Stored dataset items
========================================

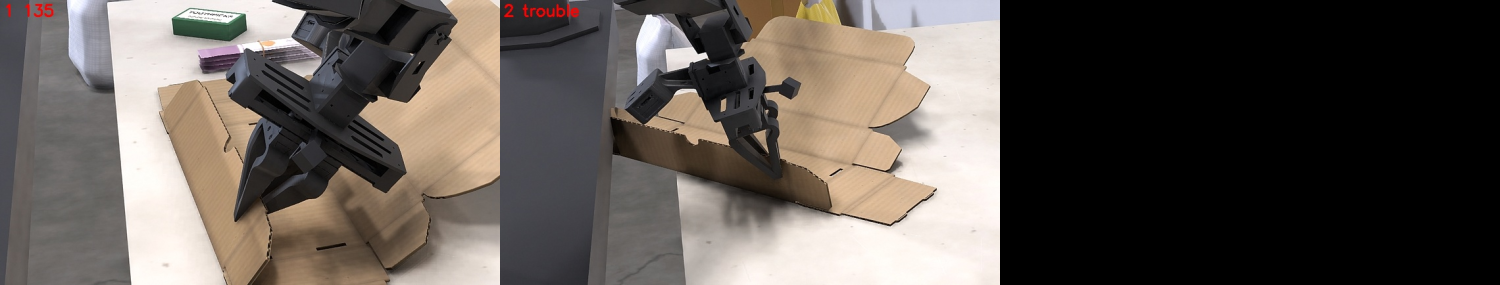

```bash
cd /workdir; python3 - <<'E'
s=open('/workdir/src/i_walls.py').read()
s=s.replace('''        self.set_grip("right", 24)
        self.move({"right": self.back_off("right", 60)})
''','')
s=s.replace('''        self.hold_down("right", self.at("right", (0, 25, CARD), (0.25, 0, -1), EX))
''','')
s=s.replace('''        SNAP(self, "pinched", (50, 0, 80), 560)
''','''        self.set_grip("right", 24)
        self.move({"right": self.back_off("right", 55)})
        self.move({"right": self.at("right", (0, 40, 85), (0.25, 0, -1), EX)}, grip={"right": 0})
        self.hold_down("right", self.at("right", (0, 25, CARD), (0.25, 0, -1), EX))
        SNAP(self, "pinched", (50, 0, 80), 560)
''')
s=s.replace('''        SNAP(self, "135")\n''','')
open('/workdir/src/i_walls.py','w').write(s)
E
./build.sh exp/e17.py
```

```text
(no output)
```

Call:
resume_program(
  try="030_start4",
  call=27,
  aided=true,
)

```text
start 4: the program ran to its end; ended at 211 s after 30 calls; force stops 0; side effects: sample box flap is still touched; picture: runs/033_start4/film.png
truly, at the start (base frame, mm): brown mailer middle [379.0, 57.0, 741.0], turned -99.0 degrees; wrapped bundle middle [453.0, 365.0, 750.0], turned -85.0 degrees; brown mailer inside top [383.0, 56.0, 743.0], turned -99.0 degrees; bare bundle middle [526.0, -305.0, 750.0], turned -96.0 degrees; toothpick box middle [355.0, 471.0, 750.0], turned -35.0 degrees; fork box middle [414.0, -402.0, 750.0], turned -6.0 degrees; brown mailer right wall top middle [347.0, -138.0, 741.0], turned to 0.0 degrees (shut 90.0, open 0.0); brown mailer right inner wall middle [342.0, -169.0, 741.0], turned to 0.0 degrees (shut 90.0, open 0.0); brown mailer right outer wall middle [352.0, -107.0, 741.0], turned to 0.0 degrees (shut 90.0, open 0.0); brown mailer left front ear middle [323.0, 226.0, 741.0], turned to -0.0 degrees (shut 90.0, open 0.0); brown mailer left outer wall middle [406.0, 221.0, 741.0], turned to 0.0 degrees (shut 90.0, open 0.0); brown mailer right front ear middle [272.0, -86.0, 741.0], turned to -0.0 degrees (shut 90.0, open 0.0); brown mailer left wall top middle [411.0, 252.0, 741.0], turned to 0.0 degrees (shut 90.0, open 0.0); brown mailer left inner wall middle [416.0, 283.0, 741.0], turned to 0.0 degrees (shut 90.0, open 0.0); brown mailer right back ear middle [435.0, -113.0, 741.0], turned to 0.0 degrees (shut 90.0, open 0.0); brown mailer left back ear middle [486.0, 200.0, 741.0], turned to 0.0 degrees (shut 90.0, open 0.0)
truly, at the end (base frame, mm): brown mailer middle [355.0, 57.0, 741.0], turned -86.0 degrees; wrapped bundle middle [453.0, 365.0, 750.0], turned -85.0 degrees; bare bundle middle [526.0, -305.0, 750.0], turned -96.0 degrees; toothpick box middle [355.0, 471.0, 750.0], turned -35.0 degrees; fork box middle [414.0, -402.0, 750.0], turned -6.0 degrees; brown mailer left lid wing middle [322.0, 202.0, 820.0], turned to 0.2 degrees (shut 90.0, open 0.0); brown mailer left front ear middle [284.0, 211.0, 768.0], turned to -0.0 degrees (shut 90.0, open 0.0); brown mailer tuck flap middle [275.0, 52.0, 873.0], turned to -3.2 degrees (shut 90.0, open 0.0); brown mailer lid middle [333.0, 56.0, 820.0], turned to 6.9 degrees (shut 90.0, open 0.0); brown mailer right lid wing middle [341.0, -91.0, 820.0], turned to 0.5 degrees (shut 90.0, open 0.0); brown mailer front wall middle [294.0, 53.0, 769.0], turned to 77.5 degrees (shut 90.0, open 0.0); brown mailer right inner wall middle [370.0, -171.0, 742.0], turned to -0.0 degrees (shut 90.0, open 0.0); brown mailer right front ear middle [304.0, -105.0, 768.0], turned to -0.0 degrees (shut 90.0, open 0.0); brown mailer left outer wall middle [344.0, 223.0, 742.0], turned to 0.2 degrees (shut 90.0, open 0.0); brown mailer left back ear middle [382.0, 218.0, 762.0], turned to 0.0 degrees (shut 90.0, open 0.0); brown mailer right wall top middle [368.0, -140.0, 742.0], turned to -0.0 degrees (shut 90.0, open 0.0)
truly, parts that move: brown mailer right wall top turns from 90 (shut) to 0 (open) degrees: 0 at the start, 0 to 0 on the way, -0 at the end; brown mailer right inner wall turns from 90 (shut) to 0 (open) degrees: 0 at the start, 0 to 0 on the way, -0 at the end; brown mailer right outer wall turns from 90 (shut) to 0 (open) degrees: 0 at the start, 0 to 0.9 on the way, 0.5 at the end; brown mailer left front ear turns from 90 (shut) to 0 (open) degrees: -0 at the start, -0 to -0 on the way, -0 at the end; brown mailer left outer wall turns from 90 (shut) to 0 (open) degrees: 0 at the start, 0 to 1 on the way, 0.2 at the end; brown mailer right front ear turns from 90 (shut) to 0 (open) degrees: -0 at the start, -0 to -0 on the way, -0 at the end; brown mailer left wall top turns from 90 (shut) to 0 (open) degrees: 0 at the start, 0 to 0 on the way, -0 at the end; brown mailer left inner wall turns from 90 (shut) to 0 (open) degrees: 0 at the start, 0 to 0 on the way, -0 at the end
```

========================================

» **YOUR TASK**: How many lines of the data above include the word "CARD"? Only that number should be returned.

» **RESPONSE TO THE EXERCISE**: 2